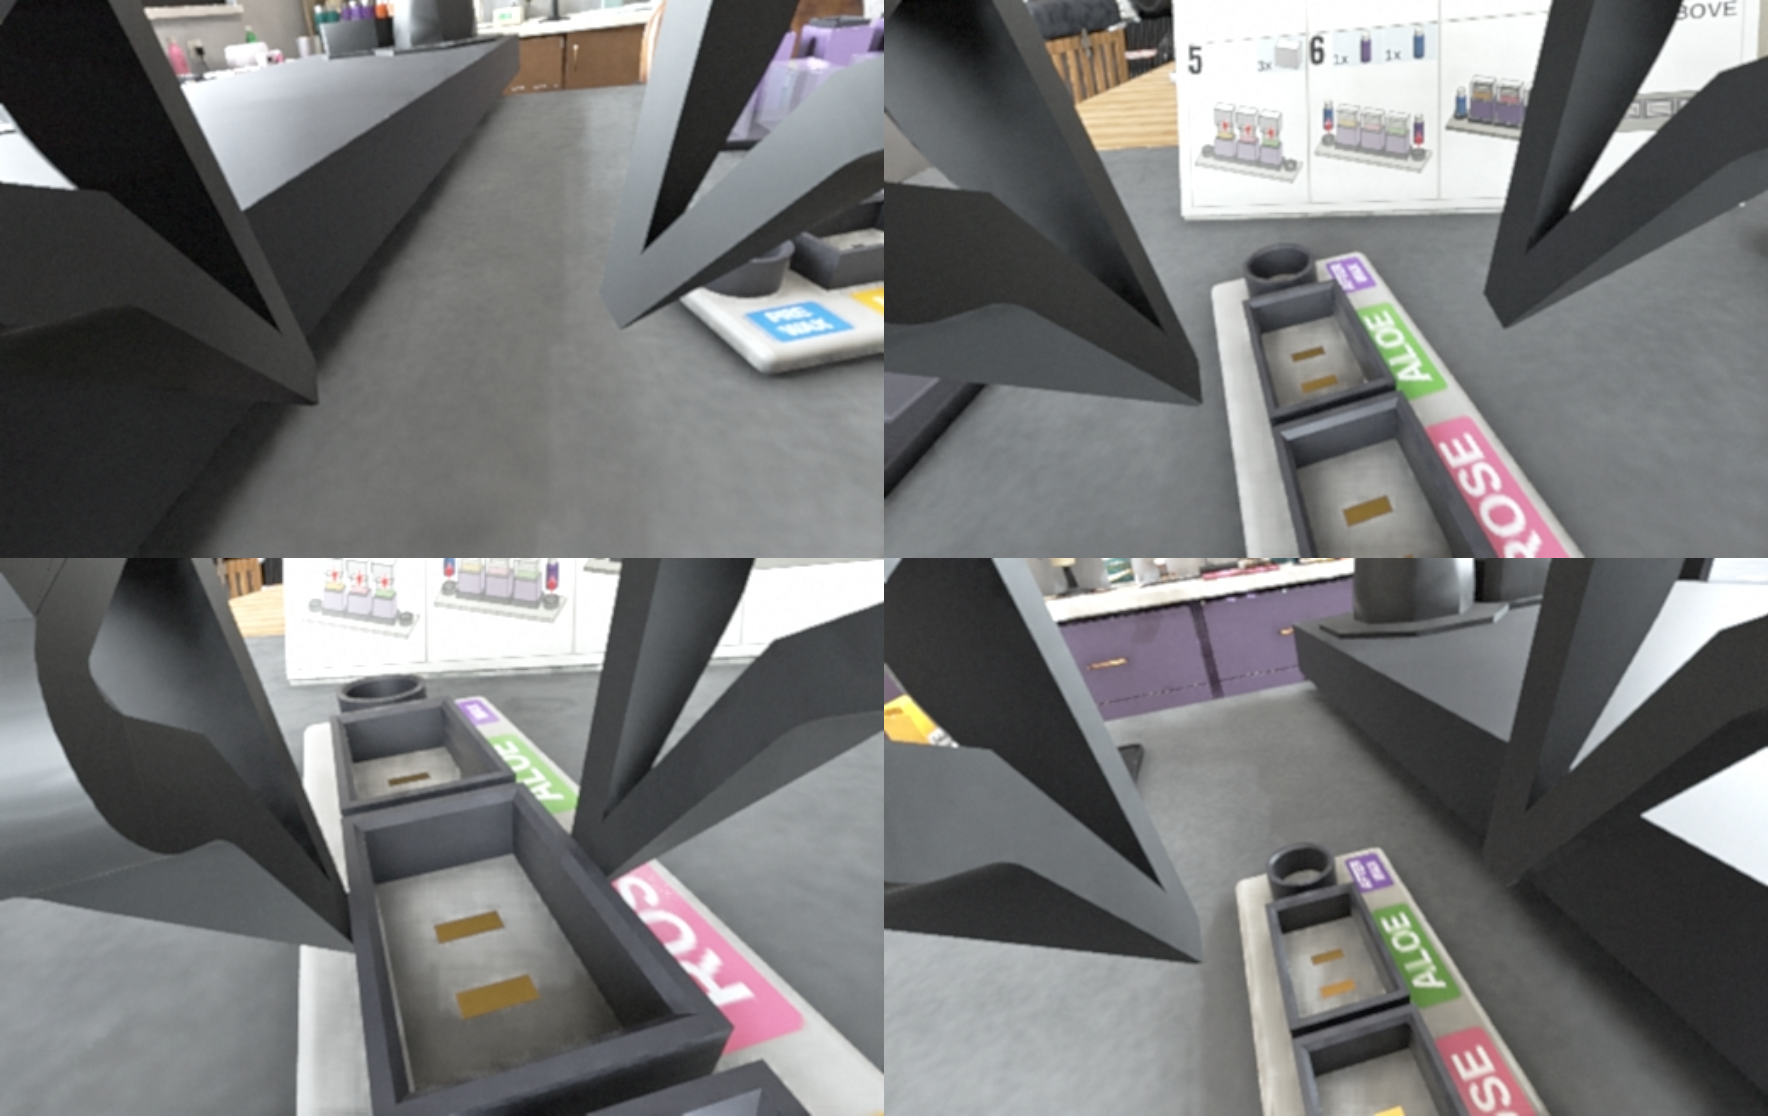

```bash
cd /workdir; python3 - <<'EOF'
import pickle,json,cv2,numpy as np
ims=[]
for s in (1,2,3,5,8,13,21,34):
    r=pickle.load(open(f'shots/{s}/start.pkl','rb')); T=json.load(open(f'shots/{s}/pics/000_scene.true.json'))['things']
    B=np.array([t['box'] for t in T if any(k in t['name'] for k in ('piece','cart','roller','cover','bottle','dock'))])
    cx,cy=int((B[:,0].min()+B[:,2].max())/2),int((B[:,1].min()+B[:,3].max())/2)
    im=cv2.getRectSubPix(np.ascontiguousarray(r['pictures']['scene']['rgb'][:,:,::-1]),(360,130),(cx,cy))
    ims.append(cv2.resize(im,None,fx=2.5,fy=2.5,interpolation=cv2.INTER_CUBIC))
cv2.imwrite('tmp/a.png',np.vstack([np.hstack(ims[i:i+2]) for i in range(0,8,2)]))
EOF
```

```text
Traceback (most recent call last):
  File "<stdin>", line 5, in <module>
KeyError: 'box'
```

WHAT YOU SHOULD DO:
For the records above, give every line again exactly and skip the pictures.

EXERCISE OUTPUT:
```bash
cd /workdir; python3 - <<'EOF'
import pickle,json,cv2,numpy as np
ims=[]
for s in (1,2,3,5,8,13,21,34):
    r=pickle.load(open(f'shots/{s}/start.pkl','rb')); T=json.load(open(f'shots/{s}/pics/000_scene.true.json'))['things']
    B=np.array([t['box'] for t in T if any(k in t['name'] for k in ('piece','cart','roller','cover','bottle','dock'))])
    cx,cy=int((B[:,0].min()+B[:,2].max())/2),int((B[:,1].min()+B[:,3].max())/2)
    im=cv2.getRectSubPix(np.ascontiguousarray(r['pictures']['scene']['rgb'][:,:,::-1]),(360,130),(cx,cy))
    ims.append(cv2.resize(im,None,fx=2.5,fy=2.5,interpolation=cv2.INTER_CUBIC))
cv2.imwrite('tmp/a.png',np.vstack([np.hstack(ims[i:i+2]) for i in range(0,8,2)]))
EOF
```

```text
Traceback (most recent call last):
  File "<stdin>", line 5, in <module>
KeyError: 'box'
```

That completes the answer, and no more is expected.